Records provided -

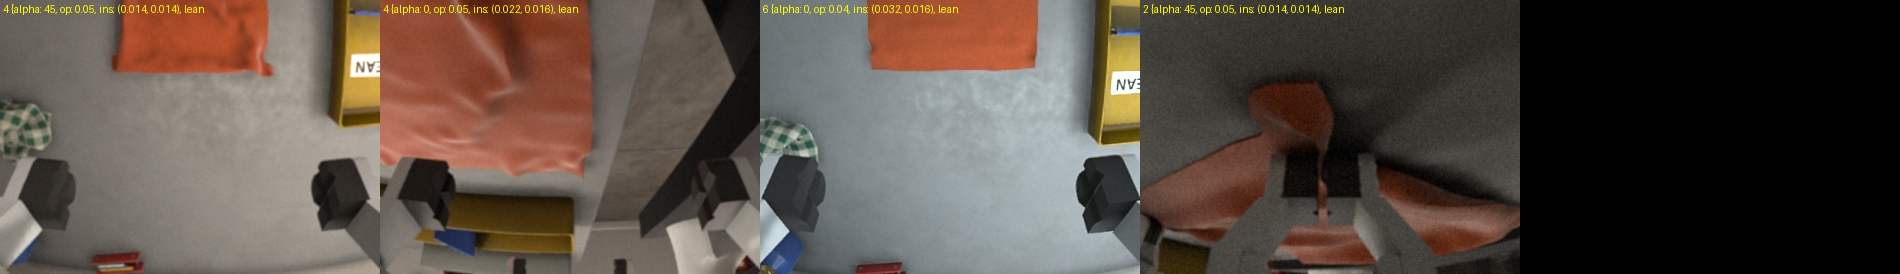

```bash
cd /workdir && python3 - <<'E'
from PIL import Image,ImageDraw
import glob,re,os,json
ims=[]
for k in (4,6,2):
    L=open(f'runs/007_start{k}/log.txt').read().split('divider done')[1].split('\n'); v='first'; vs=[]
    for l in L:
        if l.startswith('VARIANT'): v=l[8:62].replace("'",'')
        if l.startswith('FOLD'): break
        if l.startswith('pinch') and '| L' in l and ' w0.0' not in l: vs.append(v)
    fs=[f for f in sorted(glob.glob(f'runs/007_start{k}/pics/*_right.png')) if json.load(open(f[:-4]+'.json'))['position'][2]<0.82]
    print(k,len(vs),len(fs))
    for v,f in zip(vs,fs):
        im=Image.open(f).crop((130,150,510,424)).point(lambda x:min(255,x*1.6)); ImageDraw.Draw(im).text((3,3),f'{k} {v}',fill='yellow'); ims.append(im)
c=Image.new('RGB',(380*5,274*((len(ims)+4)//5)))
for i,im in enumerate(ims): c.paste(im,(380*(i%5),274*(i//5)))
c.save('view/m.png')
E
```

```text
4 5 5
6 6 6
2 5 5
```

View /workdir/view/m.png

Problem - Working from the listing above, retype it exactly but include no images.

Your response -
```bash
cd /workdir && python3 - <<'E'
from PIL import Image,ImageDraw
import glob,re,os,json
ims=[]
for k in (4,6,2):
    L=open(f'runs/007_start{k}/log.txt').read().split('divider done')[1].split('\n'); v='first'; vs=[]
    for l in L:
        if l.startswith('VARIANT'): v=l[8:62].replace("'",'')
        if l.startswith('FOLD'): break
        if l.startswith('pinch') and '| L' in l and ' w0.0' not in l: vs.append(v)
    fs=[f for f in sorted(glob.glob(f'runs/007_start{k}/pics/*_right.png')) if json.load(open(f[:-4]+'.json'))['position'][2]<0.82]
    print(k,len(vs),len(fs))
    for v,f in zip(vs,fs):
        im=Image.open(f).crop((130,150,510,424)).point(lambda x:min(255,x*1.6)); ImageDraw.Draw(im).text((3,3),f'{k} {v}',fill='yellow'); ims.append(im)
c=Image.new('RGB',(380*5,274*((len(ims)+4)//5)))
for i,im in enumerate(ims): c.paste(im,(380*(i%5),274*(i//5)))
c.save('view/m.png')
E
```

```text
4 5 5
6 6 6
2 5 5
```

View /workdir/view/m.png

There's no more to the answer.